Variations colombiennes

« Un matin d’hiver maussade à New York le téléphone a sonné. Très tôt. A cette heure, seuls appellent les ivrognes qui se trompent de numéro ou la famille pour annoncer une mauvaise nouvelle. Je voulais croire à la première hypothèse, mais c’était Eva, ma sœur : Toño, je suis désolée de t’appeler, mais maman est morte ce matin à La Secrète ».

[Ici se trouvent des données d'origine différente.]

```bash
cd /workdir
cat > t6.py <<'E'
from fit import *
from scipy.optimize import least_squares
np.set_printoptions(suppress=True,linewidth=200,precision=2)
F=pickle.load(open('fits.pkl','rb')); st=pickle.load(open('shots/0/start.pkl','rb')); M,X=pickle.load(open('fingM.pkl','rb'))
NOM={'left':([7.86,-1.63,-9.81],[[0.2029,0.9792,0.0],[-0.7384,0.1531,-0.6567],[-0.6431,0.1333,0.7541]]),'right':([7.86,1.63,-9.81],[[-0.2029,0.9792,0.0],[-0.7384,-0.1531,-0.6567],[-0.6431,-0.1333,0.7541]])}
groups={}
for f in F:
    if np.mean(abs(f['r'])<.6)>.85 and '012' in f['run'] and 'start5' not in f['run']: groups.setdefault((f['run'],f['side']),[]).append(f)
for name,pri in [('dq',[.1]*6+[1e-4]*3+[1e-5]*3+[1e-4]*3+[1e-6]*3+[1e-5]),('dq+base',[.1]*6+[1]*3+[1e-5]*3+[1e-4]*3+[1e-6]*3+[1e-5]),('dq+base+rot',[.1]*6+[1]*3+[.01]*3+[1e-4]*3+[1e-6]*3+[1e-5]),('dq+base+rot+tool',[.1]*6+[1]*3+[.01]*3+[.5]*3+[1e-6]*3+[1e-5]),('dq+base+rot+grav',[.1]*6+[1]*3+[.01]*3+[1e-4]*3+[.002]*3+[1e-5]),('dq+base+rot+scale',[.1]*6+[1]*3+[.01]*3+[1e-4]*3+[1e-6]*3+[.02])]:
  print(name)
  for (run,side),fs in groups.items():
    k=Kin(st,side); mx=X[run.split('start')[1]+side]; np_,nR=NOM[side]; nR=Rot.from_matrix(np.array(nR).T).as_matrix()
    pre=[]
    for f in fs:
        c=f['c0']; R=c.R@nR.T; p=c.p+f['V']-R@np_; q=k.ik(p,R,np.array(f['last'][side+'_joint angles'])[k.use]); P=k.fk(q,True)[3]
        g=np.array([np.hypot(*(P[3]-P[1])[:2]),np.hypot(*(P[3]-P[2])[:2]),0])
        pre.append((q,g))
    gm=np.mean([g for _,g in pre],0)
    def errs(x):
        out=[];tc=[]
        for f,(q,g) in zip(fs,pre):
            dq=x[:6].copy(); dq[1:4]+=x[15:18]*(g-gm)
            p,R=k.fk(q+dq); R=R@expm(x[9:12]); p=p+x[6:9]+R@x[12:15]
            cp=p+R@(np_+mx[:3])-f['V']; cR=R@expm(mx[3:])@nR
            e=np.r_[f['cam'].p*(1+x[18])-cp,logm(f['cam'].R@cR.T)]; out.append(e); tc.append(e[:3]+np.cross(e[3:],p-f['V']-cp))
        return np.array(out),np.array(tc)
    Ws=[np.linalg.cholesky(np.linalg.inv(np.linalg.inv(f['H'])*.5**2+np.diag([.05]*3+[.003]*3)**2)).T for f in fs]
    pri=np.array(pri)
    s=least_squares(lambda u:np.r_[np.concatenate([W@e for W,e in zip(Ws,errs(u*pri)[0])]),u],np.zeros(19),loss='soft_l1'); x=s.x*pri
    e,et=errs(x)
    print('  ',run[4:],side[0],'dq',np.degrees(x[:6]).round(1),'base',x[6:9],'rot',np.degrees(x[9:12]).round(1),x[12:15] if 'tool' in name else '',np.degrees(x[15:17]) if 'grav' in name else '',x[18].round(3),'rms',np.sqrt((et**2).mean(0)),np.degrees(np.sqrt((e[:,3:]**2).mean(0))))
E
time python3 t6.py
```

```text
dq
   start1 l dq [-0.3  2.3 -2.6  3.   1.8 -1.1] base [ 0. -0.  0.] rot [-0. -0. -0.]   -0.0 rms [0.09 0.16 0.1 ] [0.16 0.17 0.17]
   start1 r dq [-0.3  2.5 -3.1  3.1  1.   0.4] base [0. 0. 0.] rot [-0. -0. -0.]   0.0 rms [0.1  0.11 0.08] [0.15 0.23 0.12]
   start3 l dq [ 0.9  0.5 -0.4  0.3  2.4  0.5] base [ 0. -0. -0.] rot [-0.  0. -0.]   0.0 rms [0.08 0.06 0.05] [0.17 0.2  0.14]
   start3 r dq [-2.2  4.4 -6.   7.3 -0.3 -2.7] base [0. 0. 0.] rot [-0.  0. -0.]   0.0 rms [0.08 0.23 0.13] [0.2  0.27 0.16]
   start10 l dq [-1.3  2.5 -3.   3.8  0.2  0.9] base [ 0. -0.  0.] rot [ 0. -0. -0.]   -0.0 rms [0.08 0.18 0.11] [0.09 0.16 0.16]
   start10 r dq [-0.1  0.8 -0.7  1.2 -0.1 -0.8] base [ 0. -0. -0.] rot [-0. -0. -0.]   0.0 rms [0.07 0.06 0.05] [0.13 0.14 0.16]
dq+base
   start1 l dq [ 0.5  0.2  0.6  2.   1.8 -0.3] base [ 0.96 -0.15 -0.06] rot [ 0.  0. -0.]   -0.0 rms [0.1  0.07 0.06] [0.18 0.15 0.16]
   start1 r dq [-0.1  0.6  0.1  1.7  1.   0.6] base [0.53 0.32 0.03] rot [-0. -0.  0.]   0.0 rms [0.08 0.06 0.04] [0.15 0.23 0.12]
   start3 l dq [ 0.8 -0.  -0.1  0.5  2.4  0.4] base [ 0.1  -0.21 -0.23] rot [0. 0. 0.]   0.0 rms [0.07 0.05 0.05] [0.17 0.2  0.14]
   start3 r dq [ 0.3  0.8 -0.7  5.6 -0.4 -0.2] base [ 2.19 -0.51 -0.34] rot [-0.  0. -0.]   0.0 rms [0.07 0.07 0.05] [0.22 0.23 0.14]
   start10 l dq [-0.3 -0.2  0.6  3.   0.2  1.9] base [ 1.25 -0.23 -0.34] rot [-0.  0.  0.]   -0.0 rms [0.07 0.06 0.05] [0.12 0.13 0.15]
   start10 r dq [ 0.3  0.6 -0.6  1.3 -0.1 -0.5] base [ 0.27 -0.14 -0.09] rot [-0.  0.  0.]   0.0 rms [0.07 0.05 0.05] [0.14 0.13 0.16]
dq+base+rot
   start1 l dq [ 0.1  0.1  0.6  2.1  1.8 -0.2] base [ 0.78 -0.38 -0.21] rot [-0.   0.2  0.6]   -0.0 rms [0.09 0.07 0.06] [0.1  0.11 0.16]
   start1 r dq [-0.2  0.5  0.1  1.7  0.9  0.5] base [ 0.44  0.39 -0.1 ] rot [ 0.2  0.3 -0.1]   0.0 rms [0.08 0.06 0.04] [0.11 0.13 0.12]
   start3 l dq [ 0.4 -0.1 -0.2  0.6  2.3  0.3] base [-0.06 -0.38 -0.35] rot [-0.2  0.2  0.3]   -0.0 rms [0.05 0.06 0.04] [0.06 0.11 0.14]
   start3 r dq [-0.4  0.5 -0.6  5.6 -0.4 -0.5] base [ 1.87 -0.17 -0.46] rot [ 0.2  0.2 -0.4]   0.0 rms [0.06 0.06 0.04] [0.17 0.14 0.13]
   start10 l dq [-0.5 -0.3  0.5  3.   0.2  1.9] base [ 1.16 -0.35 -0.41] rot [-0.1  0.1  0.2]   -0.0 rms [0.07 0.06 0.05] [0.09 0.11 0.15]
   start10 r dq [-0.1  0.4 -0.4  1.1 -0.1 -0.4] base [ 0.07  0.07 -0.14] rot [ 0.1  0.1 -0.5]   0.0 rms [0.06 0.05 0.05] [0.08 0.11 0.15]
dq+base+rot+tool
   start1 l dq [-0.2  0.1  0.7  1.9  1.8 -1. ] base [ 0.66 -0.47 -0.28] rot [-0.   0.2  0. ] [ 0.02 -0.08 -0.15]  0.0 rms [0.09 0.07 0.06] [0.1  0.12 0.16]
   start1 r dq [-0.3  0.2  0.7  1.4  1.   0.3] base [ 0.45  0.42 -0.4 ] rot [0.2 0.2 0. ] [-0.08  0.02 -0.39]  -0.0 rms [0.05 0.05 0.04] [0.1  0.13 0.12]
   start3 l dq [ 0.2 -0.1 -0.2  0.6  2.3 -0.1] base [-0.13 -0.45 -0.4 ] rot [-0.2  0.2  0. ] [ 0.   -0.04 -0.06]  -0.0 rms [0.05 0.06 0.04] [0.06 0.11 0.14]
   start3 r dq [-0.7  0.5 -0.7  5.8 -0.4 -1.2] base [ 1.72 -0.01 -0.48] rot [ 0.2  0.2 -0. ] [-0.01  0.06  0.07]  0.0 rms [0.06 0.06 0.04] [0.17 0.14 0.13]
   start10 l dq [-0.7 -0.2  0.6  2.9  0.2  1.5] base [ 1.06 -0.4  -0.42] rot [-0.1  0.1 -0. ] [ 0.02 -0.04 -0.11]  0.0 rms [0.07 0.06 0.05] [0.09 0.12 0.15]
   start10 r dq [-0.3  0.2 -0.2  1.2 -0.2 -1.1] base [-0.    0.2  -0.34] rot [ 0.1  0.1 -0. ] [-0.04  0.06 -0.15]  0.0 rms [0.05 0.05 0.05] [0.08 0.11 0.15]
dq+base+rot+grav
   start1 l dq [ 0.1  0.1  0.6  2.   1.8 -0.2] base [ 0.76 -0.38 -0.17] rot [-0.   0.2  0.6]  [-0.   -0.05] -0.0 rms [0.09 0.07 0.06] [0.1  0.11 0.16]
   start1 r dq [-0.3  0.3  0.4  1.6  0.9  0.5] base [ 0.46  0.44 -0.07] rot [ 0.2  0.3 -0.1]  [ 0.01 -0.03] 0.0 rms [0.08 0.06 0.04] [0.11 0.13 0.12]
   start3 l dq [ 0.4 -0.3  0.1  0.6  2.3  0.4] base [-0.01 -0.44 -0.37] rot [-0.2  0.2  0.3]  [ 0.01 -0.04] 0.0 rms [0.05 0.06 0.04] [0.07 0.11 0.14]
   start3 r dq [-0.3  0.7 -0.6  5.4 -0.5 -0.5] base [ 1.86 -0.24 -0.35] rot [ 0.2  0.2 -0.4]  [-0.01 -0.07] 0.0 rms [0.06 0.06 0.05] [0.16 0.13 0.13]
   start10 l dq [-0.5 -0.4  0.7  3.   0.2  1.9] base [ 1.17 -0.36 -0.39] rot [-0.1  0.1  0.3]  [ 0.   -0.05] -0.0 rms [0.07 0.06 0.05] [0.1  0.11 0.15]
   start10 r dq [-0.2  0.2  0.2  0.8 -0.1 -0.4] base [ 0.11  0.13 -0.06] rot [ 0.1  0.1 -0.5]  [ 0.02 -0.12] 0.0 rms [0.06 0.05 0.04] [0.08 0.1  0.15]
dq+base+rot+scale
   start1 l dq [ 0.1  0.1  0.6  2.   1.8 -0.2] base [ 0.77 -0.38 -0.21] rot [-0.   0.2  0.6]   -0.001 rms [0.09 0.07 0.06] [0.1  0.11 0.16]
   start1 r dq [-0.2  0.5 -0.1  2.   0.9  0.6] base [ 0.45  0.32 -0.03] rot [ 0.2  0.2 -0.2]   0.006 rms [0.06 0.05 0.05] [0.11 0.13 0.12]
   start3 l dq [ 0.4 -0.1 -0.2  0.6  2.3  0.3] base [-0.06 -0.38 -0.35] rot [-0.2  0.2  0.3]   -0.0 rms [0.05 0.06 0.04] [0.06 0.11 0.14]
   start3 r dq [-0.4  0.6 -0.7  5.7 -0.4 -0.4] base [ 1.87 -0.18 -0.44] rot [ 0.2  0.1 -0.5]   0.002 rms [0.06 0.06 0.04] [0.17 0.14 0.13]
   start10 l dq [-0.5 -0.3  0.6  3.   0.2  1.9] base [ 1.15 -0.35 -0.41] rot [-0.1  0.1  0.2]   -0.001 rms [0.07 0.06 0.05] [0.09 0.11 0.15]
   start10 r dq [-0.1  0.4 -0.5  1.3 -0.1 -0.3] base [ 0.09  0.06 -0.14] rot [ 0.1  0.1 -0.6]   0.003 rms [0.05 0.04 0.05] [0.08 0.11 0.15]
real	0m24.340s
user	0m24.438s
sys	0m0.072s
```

Héctor Abad, La Secrète. Trad. de l’espagnol (Colombie) par Albert Bensoussan, Gallimard, 408 p. 24,50 €


Ainsi s’ouvre le prodigieux roman de l’écrivain colombien Héctor Abad, qui nous saisit d’entrée en nous conduisant d’un personnage à un autre. La Secrète est le nom qui traverse tout le récit car c’est autour de cette propriété rurale, la plus belle demeure d’un gros village andin, dont les premiers propriétaires se sont enrichis par la culture du café, que va se nouer toute l’action.

Les débuts de la famille sont modestes : une simple boulangerie qui se trouve être la seule boutique du lieu et nous offre le versant initial d’une aisance obtenue peu à peu et qui débouche ici sur une multitude de brefs chapitres conduits successivement par chacun des nombreux personnages qui alternent tout au long du texte, sans recours à aucun narrateur omniscient. Chaque brève séquence se trouve ainsi identifiée en quelque sorte par l’étiquetage initial en italiques du prénom de celui ou de celle qui parle, qui écoute ou qui médite. On a là une étonnante chorale prononcée ou pensée qui échappe par la parole construite des uns et des autres à toute espèce de résumé.

Il faut visiblement lire La Secrète pour en avoir une idée exacte. On pourra voir à quel point la fiction ici touche aux racines les plus intimes de l’auteur en se rapportant au bref volume autobiographique intitulé Trahisons de la mémoire chez le même éditeur où Héctor Abad évoque avec émotion la figure de son père assassiné et commente le poème inédit de Borges qu’il a retrouvé dans la poche d’un costume du défunt.